Bouche de goût

Nous avons eu l’occasion de vous parler dans ces lignes de Napoléon qui n’aimait pas rester à table. Il avait chargé Talleyrand des réceptions. On ne peut oublier qu’il avait demandé la même chose à Cambacérès. Les deux hommes se divisèrent les dîners officiels. Pour ce faire, Talleyrand s’appuyait sur un cuisinier hors-pair du nom de Carême.

La tombe du Marquis ?

Cambacérès, lui, faisait confiance à son officier de bouche, Monsieur d’Aigrefeuille.
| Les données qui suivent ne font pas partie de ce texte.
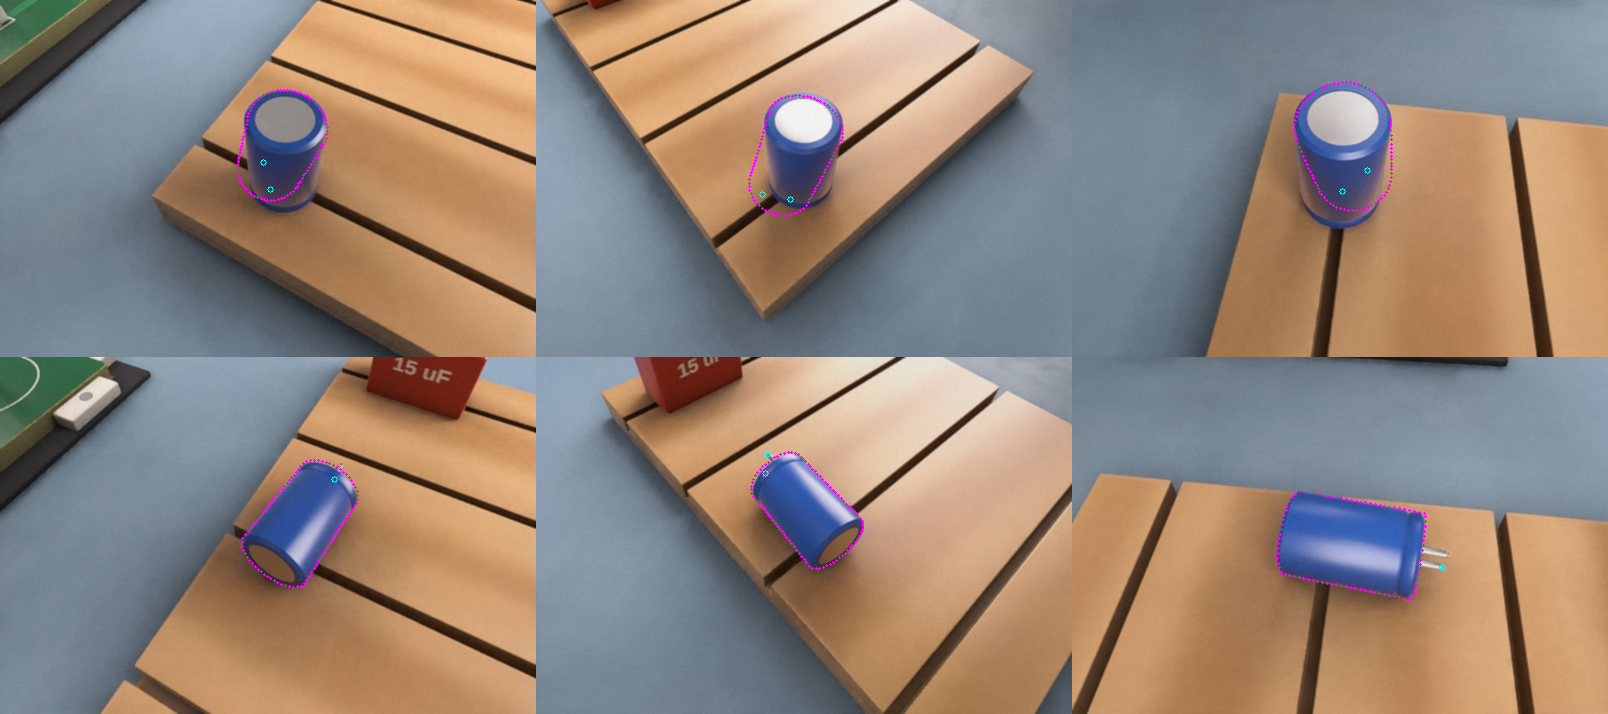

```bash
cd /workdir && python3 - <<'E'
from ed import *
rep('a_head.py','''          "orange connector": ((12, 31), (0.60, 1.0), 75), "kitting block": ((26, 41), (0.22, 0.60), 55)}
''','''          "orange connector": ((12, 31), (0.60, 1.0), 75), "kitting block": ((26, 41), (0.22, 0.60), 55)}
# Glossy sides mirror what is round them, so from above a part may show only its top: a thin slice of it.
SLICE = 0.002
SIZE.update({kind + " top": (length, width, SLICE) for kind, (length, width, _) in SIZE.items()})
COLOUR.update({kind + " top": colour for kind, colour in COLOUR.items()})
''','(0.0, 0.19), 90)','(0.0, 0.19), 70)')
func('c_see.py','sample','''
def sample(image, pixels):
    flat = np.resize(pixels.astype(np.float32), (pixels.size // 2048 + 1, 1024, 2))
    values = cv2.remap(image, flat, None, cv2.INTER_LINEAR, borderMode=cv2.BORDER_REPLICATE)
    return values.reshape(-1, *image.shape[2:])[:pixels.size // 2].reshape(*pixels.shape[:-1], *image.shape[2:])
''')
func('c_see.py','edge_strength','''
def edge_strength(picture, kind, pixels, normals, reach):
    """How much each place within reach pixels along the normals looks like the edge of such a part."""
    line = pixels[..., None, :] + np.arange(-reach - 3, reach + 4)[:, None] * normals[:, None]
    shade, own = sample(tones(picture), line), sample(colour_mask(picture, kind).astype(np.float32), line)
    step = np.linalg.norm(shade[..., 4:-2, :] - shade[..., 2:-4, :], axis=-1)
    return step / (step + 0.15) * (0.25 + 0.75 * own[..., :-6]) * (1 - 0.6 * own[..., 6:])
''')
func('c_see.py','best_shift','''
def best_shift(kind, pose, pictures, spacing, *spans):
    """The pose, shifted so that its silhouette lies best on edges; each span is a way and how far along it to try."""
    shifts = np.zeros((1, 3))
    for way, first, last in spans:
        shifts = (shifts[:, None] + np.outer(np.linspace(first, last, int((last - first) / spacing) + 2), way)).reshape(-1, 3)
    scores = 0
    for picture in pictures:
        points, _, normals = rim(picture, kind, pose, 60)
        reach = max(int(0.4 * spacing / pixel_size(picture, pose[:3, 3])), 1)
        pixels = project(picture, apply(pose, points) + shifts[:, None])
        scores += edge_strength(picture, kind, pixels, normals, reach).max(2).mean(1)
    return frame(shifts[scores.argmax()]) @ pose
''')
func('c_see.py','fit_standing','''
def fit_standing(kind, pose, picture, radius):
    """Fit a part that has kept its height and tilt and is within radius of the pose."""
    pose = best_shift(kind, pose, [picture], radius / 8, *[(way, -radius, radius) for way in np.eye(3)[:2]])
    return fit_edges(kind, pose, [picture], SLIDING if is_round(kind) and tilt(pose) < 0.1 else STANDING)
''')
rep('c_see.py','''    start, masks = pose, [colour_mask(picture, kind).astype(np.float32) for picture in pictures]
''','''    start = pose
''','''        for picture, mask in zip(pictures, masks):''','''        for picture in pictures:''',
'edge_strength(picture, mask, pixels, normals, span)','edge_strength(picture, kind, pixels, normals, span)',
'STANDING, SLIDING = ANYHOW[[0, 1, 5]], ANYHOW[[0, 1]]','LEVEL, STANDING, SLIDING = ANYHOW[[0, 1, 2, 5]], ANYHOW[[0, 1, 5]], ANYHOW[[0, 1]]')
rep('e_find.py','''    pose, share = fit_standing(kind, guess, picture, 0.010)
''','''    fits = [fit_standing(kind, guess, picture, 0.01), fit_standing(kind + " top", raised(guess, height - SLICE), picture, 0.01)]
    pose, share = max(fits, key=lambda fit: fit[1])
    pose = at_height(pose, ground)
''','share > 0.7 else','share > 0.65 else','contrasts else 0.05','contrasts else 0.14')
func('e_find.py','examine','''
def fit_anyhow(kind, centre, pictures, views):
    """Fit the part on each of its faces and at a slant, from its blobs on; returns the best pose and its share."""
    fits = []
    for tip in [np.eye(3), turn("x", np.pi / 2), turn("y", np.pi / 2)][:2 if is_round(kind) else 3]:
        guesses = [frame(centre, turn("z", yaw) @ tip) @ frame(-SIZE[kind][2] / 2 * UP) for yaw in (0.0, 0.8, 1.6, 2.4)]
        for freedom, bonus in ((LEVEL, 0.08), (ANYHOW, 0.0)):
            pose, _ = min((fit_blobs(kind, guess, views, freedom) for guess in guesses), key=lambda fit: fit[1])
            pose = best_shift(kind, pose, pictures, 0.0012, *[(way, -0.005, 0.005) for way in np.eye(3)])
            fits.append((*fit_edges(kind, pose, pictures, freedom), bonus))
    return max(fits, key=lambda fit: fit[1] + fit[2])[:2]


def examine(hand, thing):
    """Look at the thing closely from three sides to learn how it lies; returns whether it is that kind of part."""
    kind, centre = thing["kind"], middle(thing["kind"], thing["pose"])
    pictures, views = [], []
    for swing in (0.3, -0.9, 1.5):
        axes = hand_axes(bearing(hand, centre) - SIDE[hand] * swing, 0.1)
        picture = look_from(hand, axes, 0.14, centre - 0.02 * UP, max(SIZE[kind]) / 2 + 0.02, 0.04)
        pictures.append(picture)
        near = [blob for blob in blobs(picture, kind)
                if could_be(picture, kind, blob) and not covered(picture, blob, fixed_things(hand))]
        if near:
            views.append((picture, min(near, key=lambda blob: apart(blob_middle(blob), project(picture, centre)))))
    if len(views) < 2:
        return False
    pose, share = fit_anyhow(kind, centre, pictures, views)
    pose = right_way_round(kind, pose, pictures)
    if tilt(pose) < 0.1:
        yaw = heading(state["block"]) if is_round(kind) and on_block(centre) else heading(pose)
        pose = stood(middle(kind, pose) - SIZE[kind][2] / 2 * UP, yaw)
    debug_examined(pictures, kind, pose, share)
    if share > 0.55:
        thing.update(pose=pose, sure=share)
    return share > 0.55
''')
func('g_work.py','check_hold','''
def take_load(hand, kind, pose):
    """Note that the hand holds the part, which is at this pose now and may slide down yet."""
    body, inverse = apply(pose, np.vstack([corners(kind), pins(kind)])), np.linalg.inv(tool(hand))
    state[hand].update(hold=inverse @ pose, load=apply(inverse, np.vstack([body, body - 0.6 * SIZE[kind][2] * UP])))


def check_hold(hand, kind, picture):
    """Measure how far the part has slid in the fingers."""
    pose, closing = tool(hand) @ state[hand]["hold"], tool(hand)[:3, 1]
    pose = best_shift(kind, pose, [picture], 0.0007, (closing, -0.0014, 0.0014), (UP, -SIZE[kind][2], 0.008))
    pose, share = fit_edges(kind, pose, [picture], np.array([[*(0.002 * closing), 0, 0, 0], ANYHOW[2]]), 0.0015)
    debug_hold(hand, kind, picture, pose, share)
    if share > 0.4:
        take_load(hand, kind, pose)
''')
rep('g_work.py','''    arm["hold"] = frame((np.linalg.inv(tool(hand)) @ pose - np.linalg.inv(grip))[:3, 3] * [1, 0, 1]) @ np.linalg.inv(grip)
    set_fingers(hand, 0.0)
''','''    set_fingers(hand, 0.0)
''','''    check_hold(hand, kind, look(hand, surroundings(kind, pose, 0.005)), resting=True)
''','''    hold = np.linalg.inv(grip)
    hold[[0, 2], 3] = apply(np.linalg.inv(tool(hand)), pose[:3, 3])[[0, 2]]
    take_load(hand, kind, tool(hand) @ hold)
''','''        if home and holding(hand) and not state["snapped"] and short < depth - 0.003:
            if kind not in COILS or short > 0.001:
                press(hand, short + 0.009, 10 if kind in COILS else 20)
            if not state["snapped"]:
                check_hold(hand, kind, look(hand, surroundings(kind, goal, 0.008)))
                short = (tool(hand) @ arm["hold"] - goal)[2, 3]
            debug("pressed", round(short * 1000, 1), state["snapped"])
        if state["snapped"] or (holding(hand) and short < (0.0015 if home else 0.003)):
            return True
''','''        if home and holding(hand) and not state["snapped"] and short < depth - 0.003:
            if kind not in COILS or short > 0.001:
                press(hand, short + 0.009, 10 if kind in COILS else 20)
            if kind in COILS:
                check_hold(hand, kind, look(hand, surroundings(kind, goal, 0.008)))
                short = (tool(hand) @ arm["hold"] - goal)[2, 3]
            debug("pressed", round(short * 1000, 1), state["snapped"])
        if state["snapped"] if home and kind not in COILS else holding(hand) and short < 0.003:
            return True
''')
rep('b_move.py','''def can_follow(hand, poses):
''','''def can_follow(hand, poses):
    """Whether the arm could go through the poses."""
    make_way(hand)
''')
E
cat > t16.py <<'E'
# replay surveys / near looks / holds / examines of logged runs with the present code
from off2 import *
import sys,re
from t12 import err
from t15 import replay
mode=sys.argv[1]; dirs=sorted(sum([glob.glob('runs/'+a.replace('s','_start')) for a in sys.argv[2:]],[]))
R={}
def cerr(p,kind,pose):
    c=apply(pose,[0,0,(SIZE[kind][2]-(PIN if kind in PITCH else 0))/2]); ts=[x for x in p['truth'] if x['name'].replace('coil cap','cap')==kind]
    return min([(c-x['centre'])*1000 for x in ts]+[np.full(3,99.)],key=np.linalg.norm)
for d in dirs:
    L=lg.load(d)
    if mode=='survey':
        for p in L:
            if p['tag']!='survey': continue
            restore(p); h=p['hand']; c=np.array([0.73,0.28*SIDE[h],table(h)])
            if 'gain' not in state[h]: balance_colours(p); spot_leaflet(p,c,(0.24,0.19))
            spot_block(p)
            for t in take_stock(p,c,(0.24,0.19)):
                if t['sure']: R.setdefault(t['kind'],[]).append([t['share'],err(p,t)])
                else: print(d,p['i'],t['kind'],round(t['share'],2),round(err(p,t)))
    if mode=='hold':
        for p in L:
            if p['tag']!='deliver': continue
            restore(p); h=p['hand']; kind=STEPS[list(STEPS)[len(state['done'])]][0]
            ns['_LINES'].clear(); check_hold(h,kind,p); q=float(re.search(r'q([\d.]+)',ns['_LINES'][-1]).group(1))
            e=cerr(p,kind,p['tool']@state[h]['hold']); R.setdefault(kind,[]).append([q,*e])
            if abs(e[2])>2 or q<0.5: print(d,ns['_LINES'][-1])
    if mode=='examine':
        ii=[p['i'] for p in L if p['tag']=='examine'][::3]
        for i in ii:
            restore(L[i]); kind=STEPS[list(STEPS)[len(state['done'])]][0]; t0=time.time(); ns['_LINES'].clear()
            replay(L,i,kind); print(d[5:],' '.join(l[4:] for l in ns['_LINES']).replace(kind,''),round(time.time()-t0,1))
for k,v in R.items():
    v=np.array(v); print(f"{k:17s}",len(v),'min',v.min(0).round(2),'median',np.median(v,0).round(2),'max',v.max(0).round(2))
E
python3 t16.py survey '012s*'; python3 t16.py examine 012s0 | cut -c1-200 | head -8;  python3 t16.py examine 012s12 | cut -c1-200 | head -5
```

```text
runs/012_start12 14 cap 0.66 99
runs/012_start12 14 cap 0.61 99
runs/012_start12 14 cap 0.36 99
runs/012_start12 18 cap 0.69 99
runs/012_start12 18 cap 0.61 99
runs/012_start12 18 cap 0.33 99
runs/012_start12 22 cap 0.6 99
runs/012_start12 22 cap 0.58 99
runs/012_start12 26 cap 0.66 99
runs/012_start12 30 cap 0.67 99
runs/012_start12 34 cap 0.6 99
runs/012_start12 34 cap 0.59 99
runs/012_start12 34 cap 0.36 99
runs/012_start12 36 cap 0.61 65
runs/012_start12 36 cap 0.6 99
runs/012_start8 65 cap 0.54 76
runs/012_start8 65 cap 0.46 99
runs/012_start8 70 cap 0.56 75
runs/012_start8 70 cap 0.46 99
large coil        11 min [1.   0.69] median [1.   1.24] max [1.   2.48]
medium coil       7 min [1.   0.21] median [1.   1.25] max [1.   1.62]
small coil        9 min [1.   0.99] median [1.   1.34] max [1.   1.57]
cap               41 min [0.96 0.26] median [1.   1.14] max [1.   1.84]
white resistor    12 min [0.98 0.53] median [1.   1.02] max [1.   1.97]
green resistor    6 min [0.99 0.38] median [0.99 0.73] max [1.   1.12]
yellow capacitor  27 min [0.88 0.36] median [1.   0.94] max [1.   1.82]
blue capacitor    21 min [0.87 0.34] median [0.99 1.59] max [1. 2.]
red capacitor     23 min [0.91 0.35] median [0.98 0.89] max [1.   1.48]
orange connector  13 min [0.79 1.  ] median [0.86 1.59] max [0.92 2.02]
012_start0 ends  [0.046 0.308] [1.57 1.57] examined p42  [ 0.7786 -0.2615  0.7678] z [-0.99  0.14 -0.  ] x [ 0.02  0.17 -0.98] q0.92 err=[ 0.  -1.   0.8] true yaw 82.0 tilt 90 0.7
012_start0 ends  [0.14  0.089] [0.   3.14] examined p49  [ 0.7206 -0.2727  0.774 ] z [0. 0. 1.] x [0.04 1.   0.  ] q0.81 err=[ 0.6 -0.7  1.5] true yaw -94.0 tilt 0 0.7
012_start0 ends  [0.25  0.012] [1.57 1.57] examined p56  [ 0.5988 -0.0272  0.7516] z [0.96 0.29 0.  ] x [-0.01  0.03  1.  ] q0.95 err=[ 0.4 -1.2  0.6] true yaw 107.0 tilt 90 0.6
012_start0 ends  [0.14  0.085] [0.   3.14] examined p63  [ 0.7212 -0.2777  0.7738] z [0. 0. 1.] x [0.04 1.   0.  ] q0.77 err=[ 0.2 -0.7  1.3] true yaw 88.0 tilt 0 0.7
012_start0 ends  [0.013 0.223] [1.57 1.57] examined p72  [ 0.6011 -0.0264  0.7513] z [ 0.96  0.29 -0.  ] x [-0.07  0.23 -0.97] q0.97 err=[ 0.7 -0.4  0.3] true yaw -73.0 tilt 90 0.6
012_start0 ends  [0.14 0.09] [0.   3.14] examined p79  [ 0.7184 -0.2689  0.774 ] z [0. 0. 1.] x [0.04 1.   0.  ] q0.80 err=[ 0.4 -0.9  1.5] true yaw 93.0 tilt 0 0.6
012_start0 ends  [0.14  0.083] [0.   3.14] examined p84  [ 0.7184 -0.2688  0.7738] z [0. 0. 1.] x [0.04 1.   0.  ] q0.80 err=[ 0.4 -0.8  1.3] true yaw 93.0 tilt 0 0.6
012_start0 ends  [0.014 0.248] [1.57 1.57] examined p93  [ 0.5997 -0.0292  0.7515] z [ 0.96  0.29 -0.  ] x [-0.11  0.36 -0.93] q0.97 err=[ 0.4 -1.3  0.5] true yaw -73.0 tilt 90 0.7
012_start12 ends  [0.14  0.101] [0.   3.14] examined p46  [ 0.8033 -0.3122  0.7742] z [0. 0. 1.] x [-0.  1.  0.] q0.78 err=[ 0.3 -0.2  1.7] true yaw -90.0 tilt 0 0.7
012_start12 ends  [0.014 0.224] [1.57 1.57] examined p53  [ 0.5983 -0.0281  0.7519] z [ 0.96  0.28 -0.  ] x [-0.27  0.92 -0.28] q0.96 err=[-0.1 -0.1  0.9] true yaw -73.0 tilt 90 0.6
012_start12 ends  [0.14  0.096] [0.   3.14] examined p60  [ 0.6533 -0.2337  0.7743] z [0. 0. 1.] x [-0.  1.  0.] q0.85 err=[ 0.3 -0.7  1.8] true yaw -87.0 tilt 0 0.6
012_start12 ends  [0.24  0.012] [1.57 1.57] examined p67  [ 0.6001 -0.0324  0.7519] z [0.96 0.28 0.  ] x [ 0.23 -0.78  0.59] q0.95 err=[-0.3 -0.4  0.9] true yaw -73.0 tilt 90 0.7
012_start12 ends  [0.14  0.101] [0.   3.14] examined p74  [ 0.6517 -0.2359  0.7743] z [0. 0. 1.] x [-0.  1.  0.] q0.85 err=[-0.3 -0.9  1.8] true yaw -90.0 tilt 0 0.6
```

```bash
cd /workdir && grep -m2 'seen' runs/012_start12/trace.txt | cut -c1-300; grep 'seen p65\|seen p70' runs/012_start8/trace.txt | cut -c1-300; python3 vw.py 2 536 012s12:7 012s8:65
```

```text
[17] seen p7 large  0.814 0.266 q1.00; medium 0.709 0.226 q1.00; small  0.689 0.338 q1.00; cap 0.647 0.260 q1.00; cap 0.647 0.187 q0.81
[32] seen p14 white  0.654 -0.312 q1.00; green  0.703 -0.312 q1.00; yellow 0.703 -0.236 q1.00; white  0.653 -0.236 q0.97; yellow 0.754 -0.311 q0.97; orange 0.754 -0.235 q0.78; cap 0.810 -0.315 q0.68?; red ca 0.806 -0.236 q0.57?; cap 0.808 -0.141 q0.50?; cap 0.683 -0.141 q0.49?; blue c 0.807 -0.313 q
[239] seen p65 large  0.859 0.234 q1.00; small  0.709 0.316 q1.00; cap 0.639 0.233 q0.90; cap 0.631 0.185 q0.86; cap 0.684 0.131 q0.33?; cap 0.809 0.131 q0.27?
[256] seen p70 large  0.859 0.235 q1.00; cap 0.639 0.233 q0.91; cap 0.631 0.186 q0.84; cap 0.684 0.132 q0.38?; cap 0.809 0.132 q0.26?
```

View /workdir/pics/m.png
Ce dernier accompagnait partout son maître et de plus faisait office de «goûteur». Non que le Consul eût peur d’être empoisonné, mais il demandait à Aigrefeuille son avis sur un nouveau mets avant d’en manger. Célèbre gourmand, Monsieur d’Aigrefeuille était connu pour ses dons de bouche extraordinaires. Son art de découpeur était si consommé qu’il réussissait à cacher dans un coin du plat, sous les autres tranches, le morceau de son choix, pour le retrouver quand venait le moment pour lui de se servir.

Son aura était telle que Grimod de la Reynière, le célèbre amphitryon, lui dédia le premier exemplaire de son «Almanach des Gourmands». Il reçut également le titre très envié de «Roi des Gourmands».
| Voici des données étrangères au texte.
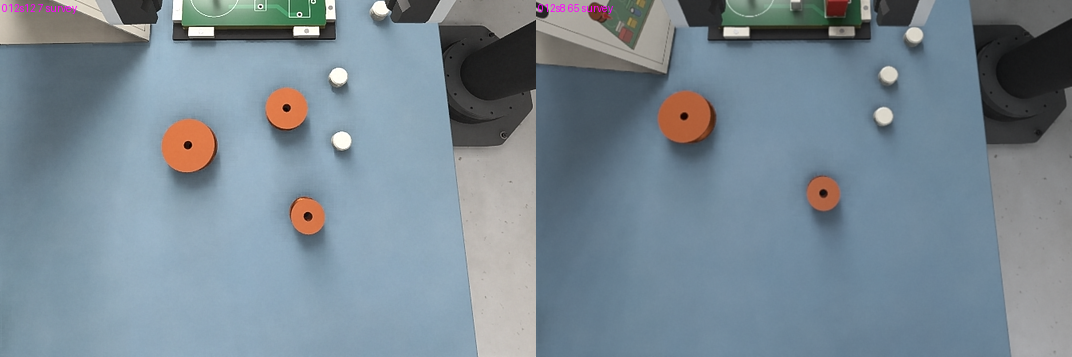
Dans ses mémoires[1], la Baronne de Saint Estève, née de Vacharde peint le personnage :
«Le marquis d’Aigrefeuille, Chevalier de Malte, ancien procureur à la cour des aides de Montpellier, un gros homme de petite taille, vient de se faire faire une épée de prestige. Suspendue à son énorme ventre, celle-ci ressemble en fait à une broche !».

En 1814, juste avant la chute de l’Empire, le Marquis d’Arfeuille, fut congédié par Cambacérès. Il s’était aperçu que son protégé était un espion de Fouché, ministre de la police de l’Empereur. L’officier de bouche se retrouva rapidement sans ressources suffisantes pour continuer à faire bombance. Sa chute lui valut le couplet d’une chanson de rue :

 «  D’Aigrefeuille, de Monseigneur
Ne pouvant plus piquer l’assiette,
Pour en témoigner sa douleur
A mis un crêpe à sa fourchette »

 Mona, quand je lis des trucs comme çà, j’ai soif. J’ai les amygdales qui sèchent. Vite, ouvrez donc ce flacon qui va nous faire vibrer. Pour une libation, direction le Liban : Château Musar 2002 est un vin extraordinaire. Après un passage obligatoire en carafe, ce breuvage vous mènera vers un univers de plaisir.